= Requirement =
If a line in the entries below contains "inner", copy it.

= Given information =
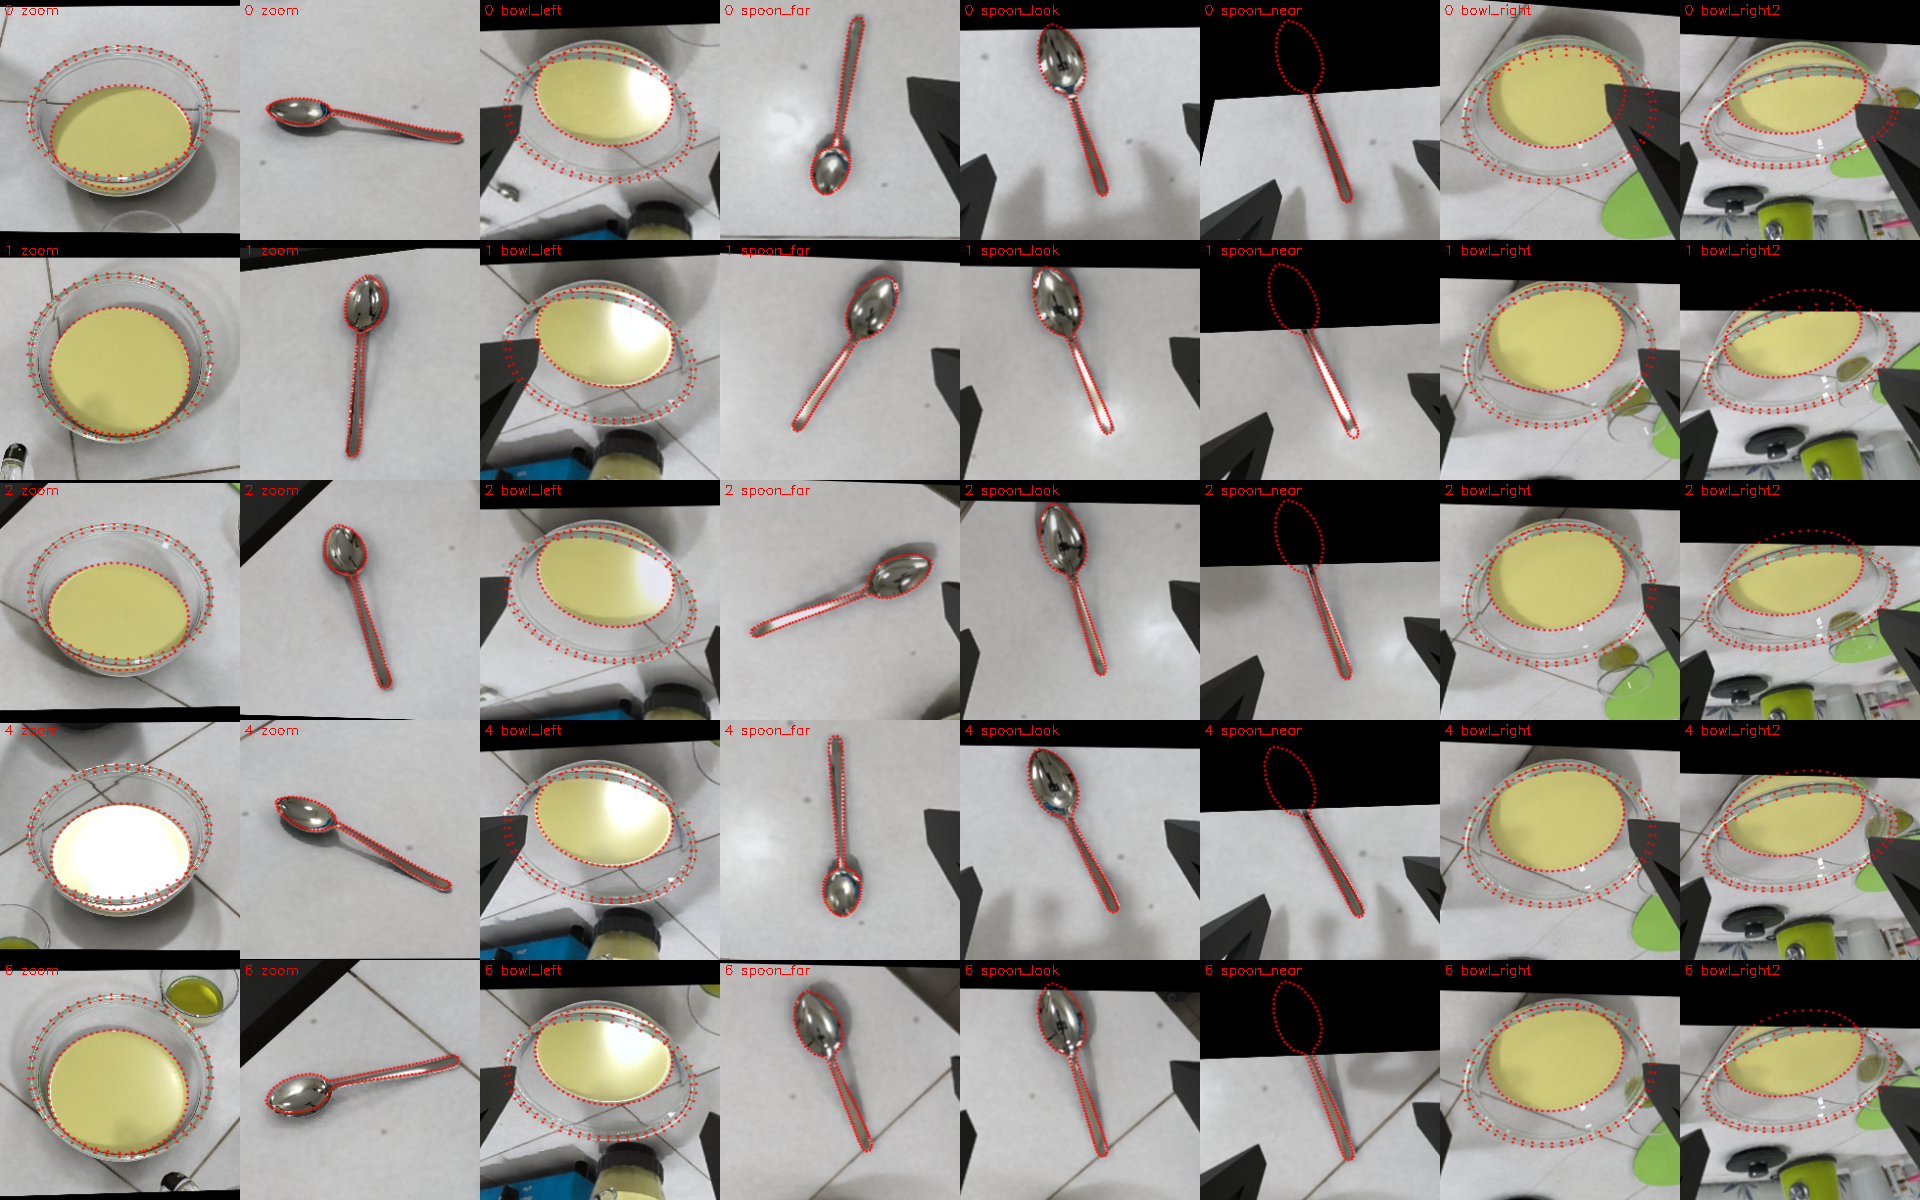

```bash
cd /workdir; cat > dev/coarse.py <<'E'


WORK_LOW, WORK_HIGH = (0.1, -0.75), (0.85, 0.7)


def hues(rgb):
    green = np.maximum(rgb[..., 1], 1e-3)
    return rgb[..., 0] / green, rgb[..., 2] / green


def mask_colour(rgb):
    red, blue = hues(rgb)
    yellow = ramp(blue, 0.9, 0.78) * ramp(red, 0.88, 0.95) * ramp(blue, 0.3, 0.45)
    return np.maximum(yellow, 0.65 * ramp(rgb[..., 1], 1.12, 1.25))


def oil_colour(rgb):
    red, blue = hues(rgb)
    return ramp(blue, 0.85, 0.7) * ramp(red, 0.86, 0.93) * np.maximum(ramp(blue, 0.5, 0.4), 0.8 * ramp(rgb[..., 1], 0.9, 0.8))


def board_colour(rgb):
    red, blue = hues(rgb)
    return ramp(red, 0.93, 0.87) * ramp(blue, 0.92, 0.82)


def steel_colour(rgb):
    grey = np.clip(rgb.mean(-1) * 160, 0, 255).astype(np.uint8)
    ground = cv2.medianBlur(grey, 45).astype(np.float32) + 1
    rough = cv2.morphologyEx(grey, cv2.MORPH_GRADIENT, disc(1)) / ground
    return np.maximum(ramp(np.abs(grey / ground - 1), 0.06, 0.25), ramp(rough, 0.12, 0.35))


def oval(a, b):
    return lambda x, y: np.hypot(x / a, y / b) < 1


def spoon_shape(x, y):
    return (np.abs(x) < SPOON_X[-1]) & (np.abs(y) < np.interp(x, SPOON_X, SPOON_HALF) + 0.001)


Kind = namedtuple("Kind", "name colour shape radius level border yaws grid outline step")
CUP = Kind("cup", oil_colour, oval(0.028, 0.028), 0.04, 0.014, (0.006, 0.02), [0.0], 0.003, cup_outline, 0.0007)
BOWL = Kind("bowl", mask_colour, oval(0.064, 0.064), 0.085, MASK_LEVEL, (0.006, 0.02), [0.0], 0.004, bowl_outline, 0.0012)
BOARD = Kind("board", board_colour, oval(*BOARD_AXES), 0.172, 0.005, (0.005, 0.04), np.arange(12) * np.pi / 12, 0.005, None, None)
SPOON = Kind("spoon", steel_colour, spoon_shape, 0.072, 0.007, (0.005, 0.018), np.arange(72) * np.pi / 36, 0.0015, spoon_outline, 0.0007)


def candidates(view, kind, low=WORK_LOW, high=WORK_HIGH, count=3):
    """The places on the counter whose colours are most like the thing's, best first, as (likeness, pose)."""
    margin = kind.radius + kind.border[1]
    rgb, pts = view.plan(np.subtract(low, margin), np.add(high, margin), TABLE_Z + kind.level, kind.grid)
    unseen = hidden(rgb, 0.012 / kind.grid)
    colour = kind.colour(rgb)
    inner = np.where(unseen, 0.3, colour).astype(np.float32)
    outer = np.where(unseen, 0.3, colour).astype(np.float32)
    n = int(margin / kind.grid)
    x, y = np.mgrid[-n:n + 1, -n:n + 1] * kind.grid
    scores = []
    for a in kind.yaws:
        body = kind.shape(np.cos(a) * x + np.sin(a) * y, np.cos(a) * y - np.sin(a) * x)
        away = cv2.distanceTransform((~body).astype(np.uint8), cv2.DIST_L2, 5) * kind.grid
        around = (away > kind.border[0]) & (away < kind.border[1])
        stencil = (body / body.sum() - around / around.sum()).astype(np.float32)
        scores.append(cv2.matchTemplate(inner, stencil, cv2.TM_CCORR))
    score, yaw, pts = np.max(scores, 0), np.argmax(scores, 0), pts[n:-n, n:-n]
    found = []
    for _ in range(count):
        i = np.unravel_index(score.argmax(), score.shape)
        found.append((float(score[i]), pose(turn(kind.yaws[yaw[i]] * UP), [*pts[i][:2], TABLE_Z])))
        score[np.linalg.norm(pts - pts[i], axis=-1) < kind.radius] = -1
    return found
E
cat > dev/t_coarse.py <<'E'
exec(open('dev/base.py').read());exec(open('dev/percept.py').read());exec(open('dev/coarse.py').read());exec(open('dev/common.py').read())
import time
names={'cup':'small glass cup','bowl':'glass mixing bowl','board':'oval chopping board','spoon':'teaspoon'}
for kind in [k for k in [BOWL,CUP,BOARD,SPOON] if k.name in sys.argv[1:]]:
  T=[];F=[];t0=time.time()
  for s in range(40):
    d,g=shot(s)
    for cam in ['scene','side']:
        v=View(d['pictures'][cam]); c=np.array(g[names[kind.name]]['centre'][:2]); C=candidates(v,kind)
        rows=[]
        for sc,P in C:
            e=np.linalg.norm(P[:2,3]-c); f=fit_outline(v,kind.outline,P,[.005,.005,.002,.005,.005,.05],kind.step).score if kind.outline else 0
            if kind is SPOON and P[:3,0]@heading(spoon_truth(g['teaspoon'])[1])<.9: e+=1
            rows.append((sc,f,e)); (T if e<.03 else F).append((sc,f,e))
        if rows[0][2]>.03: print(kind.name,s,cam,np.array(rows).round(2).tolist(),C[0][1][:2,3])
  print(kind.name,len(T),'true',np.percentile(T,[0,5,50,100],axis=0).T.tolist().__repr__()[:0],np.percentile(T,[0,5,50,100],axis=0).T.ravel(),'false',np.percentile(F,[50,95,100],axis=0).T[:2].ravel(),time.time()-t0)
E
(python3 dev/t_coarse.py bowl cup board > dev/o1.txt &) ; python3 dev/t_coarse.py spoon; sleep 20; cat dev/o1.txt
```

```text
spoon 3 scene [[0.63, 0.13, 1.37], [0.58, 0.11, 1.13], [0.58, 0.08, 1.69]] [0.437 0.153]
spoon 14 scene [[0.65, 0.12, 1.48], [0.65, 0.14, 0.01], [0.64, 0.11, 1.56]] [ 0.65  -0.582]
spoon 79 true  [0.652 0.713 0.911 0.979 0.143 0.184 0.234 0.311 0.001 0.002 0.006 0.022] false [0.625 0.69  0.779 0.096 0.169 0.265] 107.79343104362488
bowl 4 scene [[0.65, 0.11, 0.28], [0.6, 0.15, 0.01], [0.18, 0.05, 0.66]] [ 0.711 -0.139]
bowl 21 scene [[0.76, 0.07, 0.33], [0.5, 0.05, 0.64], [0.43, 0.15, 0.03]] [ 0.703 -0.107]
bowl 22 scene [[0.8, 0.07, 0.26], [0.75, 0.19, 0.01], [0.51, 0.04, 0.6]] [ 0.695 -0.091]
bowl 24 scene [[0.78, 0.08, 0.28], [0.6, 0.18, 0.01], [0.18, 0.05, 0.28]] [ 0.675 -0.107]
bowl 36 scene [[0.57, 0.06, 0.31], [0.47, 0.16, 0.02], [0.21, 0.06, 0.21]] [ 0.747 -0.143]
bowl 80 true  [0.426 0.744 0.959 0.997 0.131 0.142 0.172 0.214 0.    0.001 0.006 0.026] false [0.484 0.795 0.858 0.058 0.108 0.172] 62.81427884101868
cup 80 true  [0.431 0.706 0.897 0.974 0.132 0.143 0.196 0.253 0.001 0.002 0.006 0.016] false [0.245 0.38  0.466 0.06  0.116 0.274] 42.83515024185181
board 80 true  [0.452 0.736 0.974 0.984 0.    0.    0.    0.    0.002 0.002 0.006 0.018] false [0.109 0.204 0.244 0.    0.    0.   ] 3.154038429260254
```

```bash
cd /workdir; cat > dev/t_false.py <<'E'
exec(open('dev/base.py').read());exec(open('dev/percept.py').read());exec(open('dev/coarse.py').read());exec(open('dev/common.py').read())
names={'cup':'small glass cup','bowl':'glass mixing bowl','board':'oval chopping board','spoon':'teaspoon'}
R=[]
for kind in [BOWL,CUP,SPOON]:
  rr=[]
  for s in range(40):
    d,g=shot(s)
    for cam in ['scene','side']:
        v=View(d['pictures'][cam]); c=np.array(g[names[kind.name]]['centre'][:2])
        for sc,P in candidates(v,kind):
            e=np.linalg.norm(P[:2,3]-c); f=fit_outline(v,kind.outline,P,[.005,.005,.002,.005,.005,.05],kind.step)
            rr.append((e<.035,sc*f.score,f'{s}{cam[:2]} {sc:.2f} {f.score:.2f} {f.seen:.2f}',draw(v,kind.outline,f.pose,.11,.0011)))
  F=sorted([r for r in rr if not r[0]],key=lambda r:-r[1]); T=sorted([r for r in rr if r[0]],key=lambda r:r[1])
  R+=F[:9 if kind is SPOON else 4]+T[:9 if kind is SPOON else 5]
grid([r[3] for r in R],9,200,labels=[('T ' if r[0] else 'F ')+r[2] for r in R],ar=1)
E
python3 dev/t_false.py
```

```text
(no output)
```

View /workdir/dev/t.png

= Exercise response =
    inner = np.where(unseen, 0.3, colour).astype(np.float32)
        scores.append(cv2.matchTemplate(inner, stencil, cv2.TM_CCORR))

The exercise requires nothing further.